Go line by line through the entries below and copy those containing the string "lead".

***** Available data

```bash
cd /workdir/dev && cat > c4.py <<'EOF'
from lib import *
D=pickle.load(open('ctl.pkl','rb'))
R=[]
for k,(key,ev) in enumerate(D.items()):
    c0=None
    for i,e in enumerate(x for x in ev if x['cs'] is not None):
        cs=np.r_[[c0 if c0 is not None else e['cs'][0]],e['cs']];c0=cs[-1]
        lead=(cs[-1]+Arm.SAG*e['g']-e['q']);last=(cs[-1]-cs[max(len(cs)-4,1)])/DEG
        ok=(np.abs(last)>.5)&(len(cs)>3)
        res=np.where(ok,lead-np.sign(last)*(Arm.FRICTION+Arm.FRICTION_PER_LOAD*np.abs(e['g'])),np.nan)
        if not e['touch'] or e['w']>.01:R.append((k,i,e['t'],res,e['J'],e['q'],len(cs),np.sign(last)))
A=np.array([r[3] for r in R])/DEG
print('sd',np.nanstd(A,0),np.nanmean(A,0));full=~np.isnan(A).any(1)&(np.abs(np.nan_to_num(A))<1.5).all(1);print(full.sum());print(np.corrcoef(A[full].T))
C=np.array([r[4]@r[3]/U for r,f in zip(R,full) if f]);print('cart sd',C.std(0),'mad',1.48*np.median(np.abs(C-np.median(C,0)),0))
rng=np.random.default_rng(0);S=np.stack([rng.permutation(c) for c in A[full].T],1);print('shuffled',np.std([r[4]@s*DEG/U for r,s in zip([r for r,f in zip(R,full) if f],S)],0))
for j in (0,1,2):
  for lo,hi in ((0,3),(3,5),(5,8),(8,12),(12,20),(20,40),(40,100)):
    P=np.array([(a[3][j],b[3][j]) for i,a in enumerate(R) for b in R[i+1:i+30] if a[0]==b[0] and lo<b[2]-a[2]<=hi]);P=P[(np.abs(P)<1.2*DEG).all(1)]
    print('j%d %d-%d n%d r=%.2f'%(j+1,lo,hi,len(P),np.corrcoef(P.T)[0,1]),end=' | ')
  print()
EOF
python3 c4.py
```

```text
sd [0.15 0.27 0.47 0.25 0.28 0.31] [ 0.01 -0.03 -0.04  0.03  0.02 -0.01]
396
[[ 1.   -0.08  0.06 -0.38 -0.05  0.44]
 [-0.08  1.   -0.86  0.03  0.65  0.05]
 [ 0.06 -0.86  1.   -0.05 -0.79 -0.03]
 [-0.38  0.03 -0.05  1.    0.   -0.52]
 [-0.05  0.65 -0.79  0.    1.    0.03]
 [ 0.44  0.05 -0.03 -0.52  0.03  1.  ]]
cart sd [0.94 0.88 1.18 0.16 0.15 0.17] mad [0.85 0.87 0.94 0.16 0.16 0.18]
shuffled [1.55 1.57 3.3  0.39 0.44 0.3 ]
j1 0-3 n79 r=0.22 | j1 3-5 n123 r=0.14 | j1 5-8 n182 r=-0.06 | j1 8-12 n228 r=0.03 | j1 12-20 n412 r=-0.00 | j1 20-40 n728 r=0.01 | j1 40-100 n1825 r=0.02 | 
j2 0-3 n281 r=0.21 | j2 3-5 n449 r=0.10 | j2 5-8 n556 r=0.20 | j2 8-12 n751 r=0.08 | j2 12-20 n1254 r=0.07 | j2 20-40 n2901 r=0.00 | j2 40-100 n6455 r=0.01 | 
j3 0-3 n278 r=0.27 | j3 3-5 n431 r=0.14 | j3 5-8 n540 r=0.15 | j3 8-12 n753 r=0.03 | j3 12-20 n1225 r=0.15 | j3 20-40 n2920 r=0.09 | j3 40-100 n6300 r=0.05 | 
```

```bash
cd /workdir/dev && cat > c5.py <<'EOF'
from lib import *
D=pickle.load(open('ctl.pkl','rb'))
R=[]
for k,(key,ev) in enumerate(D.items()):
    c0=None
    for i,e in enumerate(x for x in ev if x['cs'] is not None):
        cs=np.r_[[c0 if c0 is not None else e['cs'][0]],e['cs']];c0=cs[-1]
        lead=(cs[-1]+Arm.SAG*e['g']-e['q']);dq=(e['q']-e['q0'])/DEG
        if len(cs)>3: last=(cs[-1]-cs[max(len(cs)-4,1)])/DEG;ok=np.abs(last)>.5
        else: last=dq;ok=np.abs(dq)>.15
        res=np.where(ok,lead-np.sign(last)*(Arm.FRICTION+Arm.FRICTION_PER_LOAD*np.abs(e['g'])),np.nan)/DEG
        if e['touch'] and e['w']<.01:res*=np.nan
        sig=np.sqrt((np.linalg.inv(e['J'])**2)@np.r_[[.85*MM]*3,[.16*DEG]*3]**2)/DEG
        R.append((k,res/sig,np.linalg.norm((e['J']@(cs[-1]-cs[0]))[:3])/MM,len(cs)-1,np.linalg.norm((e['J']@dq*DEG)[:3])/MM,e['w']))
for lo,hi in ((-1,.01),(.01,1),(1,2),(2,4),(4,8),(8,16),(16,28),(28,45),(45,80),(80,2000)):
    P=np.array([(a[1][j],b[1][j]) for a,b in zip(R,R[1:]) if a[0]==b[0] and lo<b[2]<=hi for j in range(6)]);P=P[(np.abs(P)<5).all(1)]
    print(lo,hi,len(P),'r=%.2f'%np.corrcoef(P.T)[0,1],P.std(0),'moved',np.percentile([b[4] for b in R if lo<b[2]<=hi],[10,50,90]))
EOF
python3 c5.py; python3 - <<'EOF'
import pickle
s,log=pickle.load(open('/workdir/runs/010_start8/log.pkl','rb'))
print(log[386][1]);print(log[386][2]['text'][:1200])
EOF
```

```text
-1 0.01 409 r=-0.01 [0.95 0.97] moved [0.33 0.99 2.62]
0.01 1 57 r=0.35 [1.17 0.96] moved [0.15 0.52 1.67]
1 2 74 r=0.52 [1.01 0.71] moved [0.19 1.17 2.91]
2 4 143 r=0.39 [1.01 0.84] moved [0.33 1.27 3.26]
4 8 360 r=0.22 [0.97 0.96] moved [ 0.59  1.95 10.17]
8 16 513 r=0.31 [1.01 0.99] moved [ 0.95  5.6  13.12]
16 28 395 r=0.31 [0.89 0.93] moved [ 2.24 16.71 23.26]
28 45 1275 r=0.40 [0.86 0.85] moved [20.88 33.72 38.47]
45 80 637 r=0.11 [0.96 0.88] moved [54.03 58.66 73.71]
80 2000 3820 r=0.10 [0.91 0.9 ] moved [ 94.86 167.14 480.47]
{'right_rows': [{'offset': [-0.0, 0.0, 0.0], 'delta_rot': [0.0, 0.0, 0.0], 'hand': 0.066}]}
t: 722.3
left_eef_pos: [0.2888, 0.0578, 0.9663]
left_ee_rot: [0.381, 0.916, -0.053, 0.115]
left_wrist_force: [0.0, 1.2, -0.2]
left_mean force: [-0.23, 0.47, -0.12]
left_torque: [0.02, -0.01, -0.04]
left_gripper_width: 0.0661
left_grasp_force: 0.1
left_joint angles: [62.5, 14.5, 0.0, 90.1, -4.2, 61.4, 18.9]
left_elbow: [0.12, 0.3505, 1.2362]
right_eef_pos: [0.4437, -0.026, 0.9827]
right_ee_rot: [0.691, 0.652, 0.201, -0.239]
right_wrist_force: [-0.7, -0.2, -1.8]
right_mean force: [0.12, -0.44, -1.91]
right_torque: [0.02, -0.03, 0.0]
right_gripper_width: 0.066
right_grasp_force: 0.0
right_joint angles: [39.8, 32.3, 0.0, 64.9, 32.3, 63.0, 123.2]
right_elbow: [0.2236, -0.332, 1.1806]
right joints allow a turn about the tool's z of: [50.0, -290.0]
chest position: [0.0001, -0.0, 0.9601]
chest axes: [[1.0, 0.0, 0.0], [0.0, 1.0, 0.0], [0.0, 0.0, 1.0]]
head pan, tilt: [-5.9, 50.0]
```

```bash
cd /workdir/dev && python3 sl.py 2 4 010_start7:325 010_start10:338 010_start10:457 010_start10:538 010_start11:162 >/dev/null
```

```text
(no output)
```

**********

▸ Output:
        lead=(cs[-1]+Arm.SAG*e['g']-e['q']);last=(cs[-1]-cs[max(len(cs)-4,1)])/DEG
        res=np.where(ok,lead-np.sign(last)*(Arm.FRICTION+Arm.FRICTION_PER_LOAD*np.abs(e['g'])),np.nan)
        lead=(cs[-1]+Arm.SAG*e['g']-e['q']);dq=(e['q']-e['q0'])/DEG
        res=np.where(ok,lead-np.sign(last)*(Arm.FRICTION+Arm.FRICTION_PER_LOAD*np.abs(e['g'])),np.nan)/DEG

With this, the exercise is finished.